Да, по-крупному чучела живут, у нас так не умеют. Правда, по телевизору их не показывают в увеличенном виде, а что толку, что нас показывают, если мы живем в натуральную величину? У нас в жизни одно, и совсем другое по телевизору.
Правда, обещают. Если будем жить самоотверженно, беззаветно, то и нам после смерти воздвигнут чучело. Вот когда мы по-настоящему заживем!
Хотя какая это жизнь — после смерти! У нас и при жизни этой жизни пустяк, а после смерти и столько не наберется. И все же больше, чем у этих чучел, потому что у них и того нет. Жизнь красивая, а присмотришься — жизни нет. Потому что у них нет проблем, а для жизни нужны проблемы.
Была б у муравья своя отдельная семья, был бы у него личный ребенок, он бы сказал этому сопляку: жизнь — это проблемы. Мы живем, потому что у нас проблемы. И пока у нас проблемы.
А эти чучела? У них никаких проблем. Поэтому и жизни у них на муравьиный ноготь не наскребется.
Избранные примечания
Кошка в зоопарке. У писателей значительно больший размах: они бывают одноклеточные и многоклеточные. Одноклеточные — те, которые носят клетку в себе, а многоклеточные — те, что все сидят в одной клетке.
Потомки предков. Лучше жить при царе Горохе, чем при шутах гороховых.

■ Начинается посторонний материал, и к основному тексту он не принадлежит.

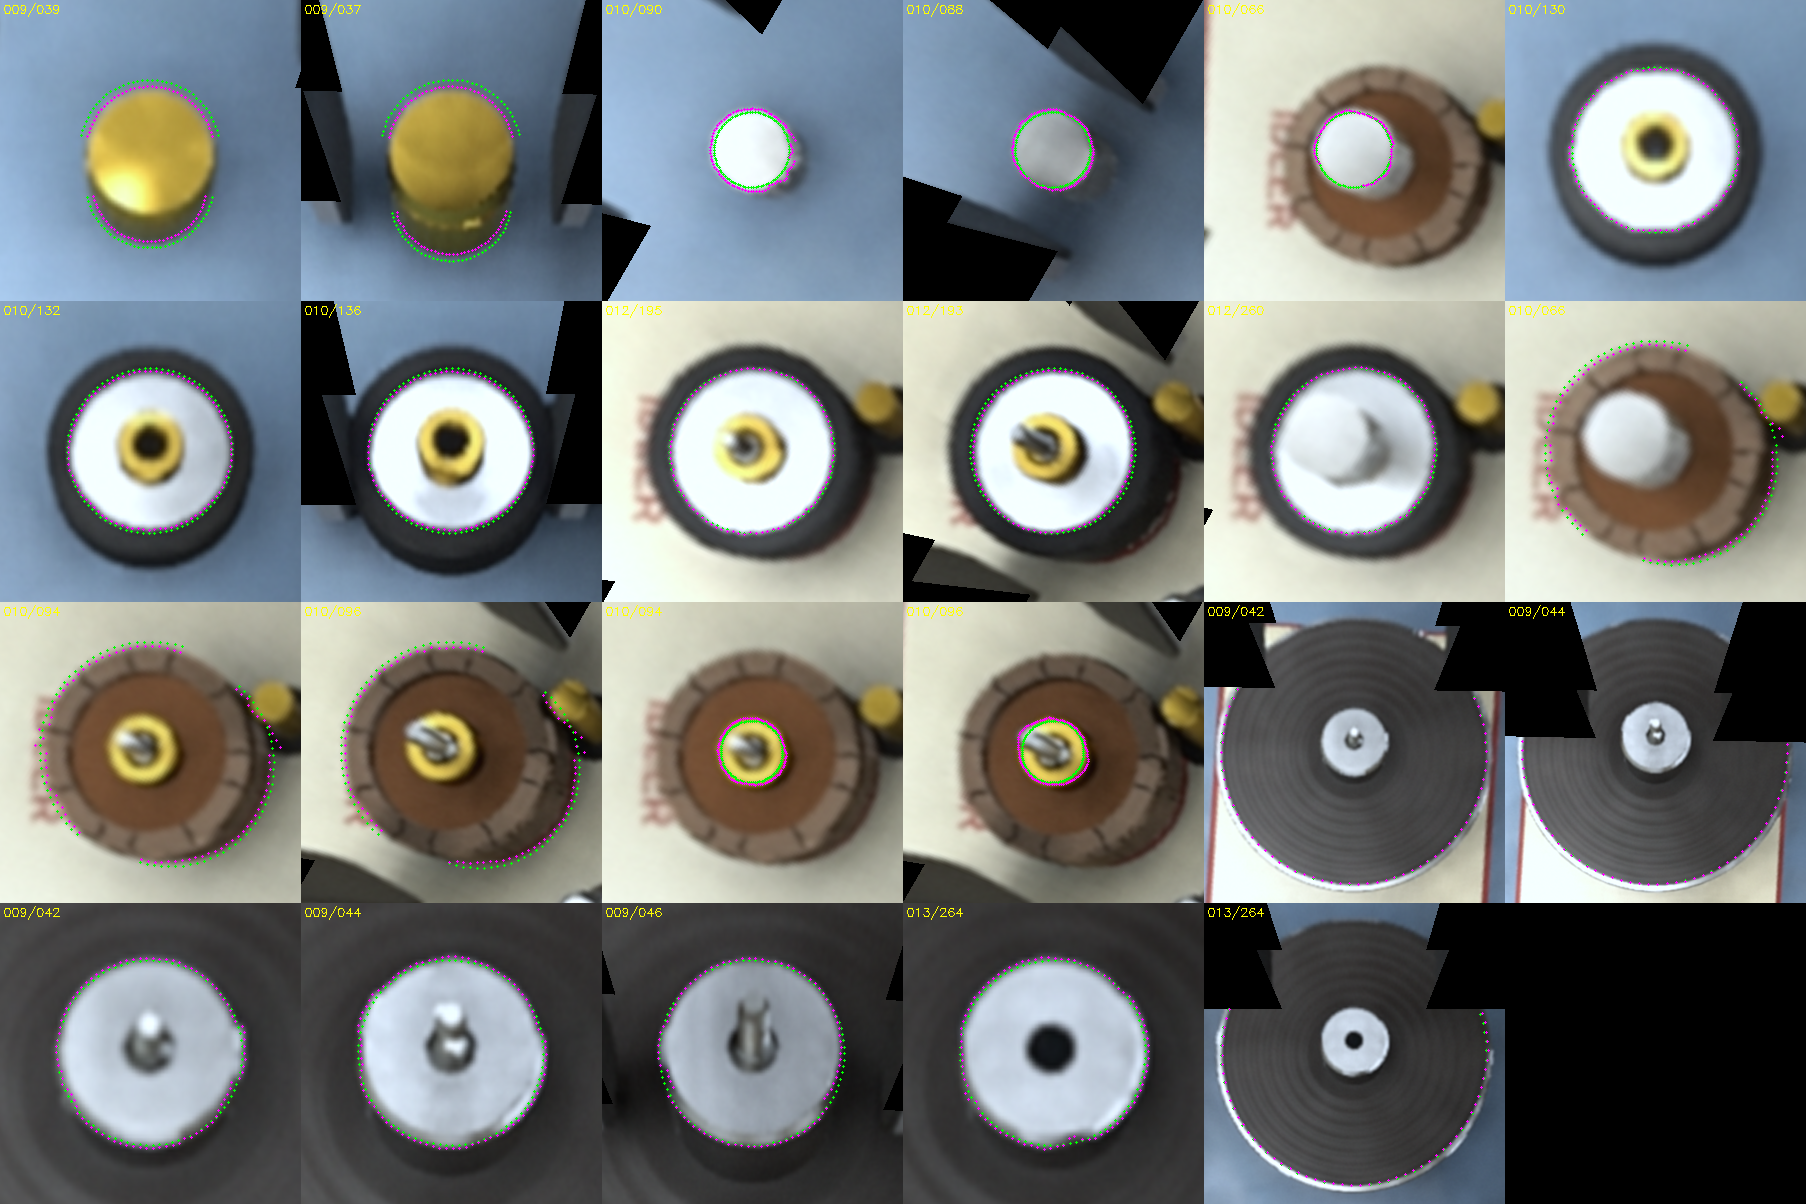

Педагогика в земледелии. На сизифовой работе каинова печать.
Две любви писателя Ивана Петрова. С тех пор, как поубавилось запретных плодов, жизнь уже не кажется нам такой сладкой.
Исповедь сидящего на суку. Человечество наконец научилось извлекать пользу из своих бед, чтобы потом всю эту пользу употребить для одного огромного всеобщего бедствия.
Швеция не принимает. Скольких людей судили за то, что они пытались сбежать из страны, хотя сидели они в этой стране вовсе не за преступления.
Сервиз на одну персону
Пришло мгновение в гости к вечности
Самый длинный африканский анекдот
Австралопитек жил в Африке. Место хорошее, никто не говорит, но австралопитек как-то не чувствовал себя дома. То и дело кто-нибудь да спросит:
— А почему, собственно, вы живете в Африке?
И нечего ответить. Действительно — почему?
Как-то так сложилось, что он родился в Африке. Хотя и австралопитек. Африка его родина, понимаете?
Нет, никто этого не понимает.
И стал австралопитек замечать: не любят в Африке австралопитеков. Почему не любят? А просто так. Просто потому, что они австралопитеки. Дети домой приходят в слезах: с ними не хотят играть, обзывают австралопитеками. Жена пойдет за продуктами и вернется ни с чем: ее опять не пустили без очереди, они пускают только своих, а у нее во всей очереди нет ни одного своего человека.
И все чаще австралопитек стал подумывать: а не уехать ли отсюда куда подальше, на историческую родину? С женой посоветовался, с детьми. И стали они все вместе готовиться к переезду.
Но с переездами в то время было трудно. Из Африки в Австралию по морю не переплывешь, а по суше пешком не дотопаешь.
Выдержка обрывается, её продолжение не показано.